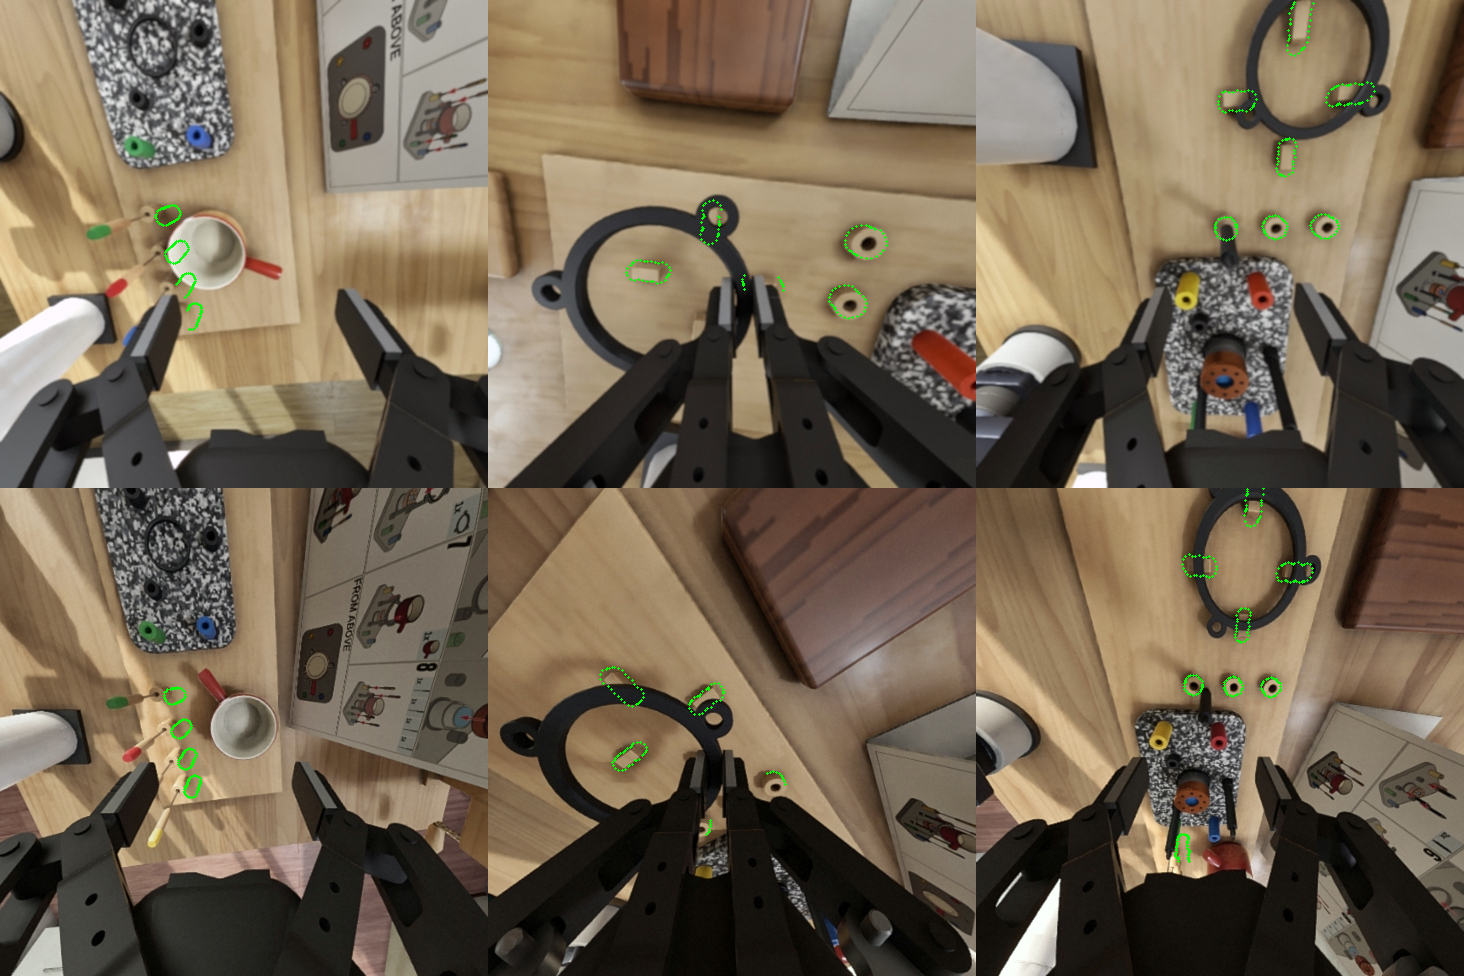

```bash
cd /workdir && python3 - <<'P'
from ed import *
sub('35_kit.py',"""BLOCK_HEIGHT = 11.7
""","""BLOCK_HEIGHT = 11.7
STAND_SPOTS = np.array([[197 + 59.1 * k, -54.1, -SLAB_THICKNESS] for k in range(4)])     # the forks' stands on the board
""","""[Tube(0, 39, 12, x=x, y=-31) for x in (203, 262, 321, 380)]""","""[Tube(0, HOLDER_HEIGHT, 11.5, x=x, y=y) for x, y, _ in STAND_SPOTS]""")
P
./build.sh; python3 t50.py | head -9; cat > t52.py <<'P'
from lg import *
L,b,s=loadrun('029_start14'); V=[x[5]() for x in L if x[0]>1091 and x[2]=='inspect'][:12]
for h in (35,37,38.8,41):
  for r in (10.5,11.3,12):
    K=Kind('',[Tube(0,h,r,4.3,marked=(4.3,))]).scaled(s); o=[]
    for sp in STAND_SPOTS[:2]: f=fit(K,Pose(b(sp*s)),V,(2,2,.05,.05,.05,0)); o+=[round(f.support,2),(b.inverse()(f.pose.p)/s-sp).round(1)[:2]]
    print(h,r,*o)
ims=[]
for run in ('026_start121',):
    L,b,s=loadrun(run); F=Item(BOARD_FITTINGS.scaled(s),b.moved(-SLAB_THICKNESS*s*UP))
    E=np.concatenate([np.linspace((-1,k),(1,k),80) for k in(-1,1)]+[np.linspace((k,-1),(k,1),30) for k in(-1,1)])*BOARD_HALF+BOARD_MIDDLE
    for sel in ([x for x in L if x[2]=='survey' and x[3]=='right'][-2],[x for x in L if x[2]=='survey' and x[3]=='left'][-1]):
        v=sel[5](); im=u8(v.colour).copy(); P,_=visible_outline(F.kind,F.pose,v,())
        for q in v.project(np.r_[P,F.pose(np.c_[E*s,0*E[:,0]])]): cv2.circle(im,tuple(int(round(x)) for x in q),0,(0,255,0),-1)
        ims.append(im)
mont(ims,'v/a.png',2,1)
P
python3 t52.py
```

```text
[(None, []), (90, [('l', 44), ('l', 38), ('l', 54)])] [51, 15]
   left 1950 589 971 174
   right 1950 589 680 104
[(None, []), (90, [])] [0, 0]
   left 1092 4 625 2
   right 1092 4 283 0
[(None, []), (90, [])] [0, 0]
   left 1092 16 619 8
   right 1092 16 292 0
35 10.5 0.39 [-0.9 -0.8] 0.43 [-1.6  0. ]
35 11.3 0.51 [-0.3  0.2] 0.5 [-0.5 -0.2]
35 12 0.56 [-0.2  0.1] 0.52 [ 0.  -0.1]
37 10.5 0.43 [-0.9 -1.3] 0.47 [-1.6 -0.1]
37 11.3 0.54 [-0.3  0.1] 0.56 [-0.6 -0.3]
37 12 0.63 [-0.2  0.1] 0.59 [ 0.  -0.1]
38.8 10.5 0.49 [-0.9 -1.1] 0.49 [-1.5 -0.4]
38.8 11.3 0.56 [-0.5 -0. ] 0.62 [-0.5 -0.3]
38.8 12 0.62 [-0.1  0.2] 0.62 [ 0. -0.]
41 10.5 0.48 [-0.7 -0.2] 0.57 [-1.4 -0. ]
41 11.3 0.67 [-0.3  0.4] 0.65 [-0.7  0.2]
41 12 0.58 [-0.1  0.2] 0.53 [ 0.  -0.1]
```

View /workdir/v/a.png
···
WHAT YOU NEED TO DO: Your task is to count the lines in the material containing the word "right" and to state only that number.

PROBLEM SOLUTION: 4